Qué es el ADN

Lo que es, el pasado y el futuro, está escrito en los genes del ADN (ácido desoxirribonucleico). Es el “código de barra” de cada ser en este mundo. Todo lo que miramos a nuestro alrededor y lo que camina en estos momentos en la otra punta del planeta, lo que está naciendo o muriendo, todo tiene genes con la información precisa para hacer de cada especie lo que es y lo que será. El ADN está compuesto por genes, y cada gen contiene una cierta cantidad de información y de órdenes (tienen una función). Separar, cortar y pegar (“tijeras genéticas”) es la tarea de los científicos abocados a esta disciplina. Según opinan los expertos, si se determina el gen que ocasiona un mal, al reemplazarlo se podrían corregir enfermedades como el SIDA. Deshacer una célula y después volverla a armar es una cuestión hasta ahora posible. Si está en una etapa experimental la ingeniería genética, las consecuencias y “conductas” de los nuevos seres “reprogramados” se encuentra en el terreno de las especulaciones.


Haciendo historia

James Watson y Francis Crick fueron quienes describieron la estructura del ADN, y veinte años después, Stanley Cohen y Herbert Boyer, descubrieron que combinando genes, se puede obtener una nueva estructura. Nació así la ingeniería genética ,y desde entonces es la vedette del siglo que fue y del actual.
Alejandra Folgarait, en su libro “Manipulación genética”, explica con lujo de detalles la historia de la biotecnología moderna, y también, la flamante asociación del científico con el empresario. “Con la mente puesta tanto en el mercado y los negocios como en la investigación del ADN, estos nuevos científicos (investigador-empresario) cambiaron para siempre la manera de hacer ciencia en biología. A partir de entonces, cada investigación se diseñó con el objetivo de conseguir un producto que satisfaga una demanda social: ya fuera la hormona de crecimiento, la insulina o una nueva variedad de algodón resistente a las plagas”.

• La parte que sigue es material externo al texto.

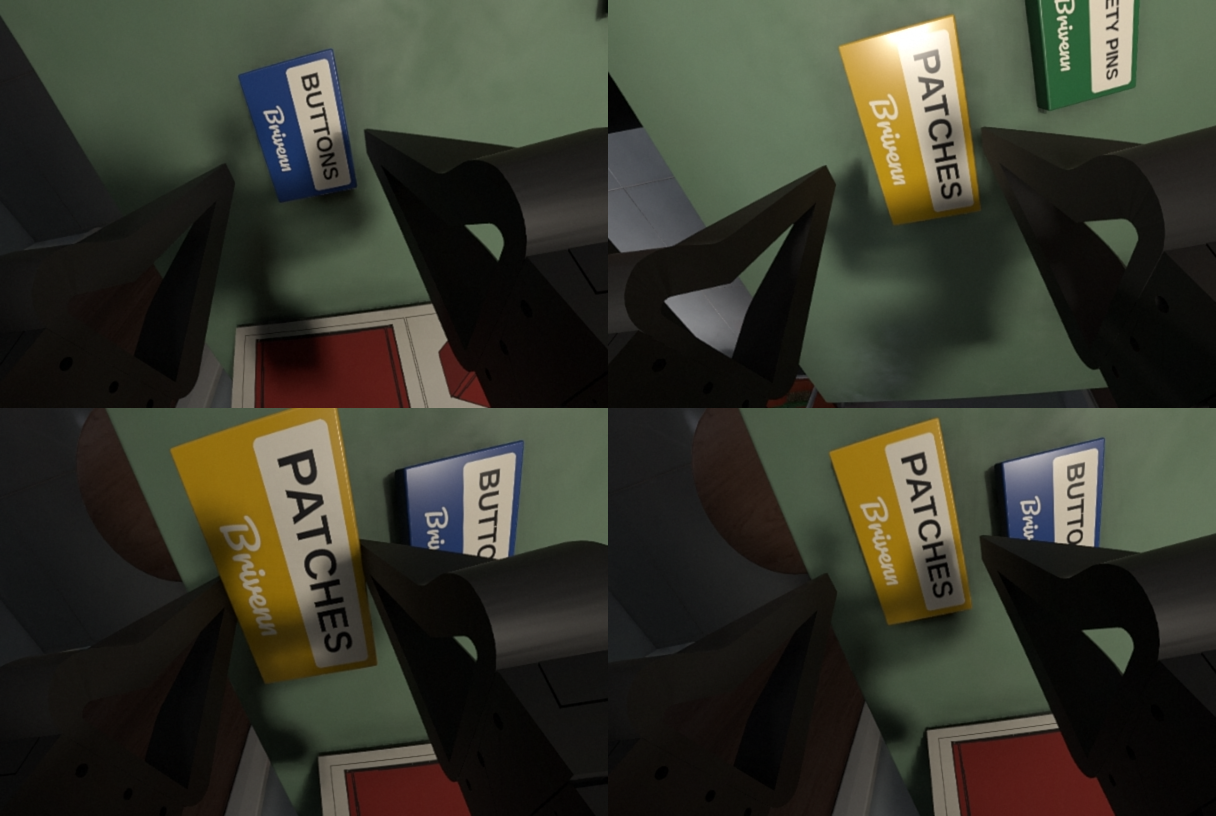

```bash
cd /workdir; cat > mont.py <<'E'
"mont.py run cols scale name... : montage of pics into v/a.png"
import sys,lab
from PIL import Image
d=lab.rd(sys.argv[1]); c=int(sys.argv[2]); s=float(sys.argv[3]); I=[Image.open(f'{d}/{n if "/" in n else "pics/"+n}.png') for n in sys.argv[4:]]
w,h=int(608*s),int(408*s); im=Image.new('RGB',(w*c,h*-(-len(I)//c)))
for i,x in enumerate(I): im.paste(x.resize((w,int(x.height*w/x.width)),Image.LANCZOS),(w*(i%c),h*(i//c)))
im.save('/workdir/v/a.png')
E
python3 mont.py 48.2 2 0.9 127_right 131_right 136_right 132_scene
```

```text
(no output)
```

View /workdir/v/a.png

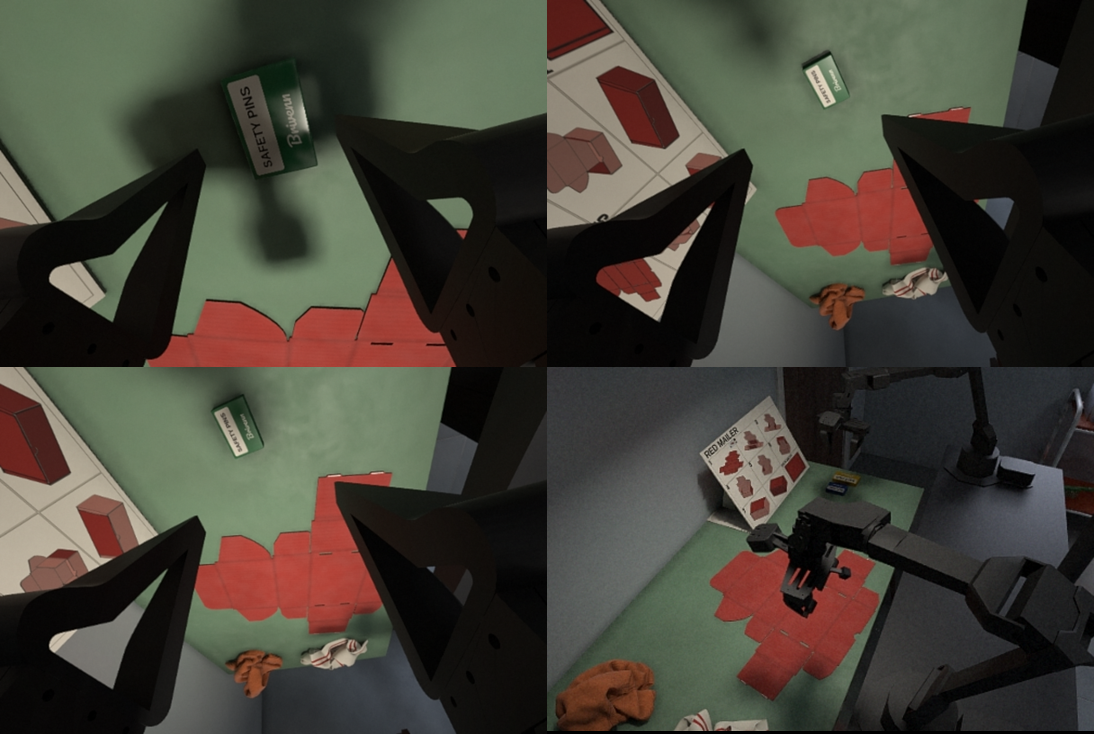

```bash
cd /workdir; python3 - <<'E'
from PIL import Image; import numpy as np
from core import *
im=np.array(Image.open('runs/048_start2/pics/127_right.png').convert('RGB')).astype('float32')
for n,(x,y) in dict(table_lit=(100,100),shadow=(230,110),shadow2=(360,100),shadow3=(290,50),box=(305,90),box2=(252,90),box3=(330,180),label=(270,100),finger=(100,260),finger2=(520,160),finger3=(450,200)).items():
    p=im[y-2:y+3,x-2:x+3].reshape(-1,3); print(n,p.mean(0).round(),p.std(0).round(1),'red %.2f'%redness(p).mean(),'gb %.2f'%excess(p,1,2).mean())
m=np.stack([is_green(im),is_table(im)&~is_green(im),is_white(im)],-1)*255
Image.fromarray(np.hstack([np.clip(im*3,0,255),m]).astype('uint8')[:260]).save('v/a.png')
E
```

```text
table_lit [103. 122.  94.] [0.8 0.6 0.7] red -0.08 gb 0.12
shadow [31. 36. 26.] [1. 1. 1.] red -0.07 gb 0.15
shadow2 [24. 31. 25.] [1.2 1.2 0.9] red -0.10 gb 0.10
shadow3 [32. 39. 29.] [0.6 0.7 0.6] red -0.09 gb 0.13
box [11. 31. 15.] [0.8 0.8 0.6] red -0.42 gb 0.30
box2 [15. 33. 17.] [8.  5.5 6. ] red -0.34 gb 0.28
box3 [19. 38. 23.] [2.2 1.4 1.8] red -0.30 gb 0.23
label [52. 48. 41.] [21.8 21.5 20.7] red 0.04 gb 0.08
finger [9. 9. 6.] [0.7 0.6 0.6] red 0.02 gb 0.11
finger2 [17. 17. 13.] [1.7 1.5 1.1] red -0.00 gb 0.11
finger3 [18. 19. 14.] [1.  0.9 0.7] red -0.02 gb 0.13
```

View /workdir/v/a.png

Qué alimentos pueden tener OGM

Carnes: salchichas, medallones, supremas, rebosados o bocadillos de pollo, hamburguesas, milanesas, paté, etc.

Pastas: Fideos, ñoquis, capelletis, pizzas de mozzarellas, ravioles, etc.

Condimentos: Caldos, cubitos de pan.

Cereales: arroz y cereales para desayuno.

Golosinas: Galletitas, alfajores, bocaditos, bombones, bizcochos, caramelos, chupetines, chocolates, obleas, turrones, etc.

Panadería: Panes láctales, magdalenas, budines, bizcochuelos, tostadas, galletitas de agua o saladas, pan de salvado, etc.

Otros: Leches y chocolatadas en polvo, chocolatadas líquidas, milanesas de soja, sopas, helados, productos de repostería (bizcochuelos, baños de repostería, cubre tortas, mouse, etc), jugos, cervezas, empanadas elaboradas, margarinas, mayonesas, papas fritas, rabas o aceites, etc.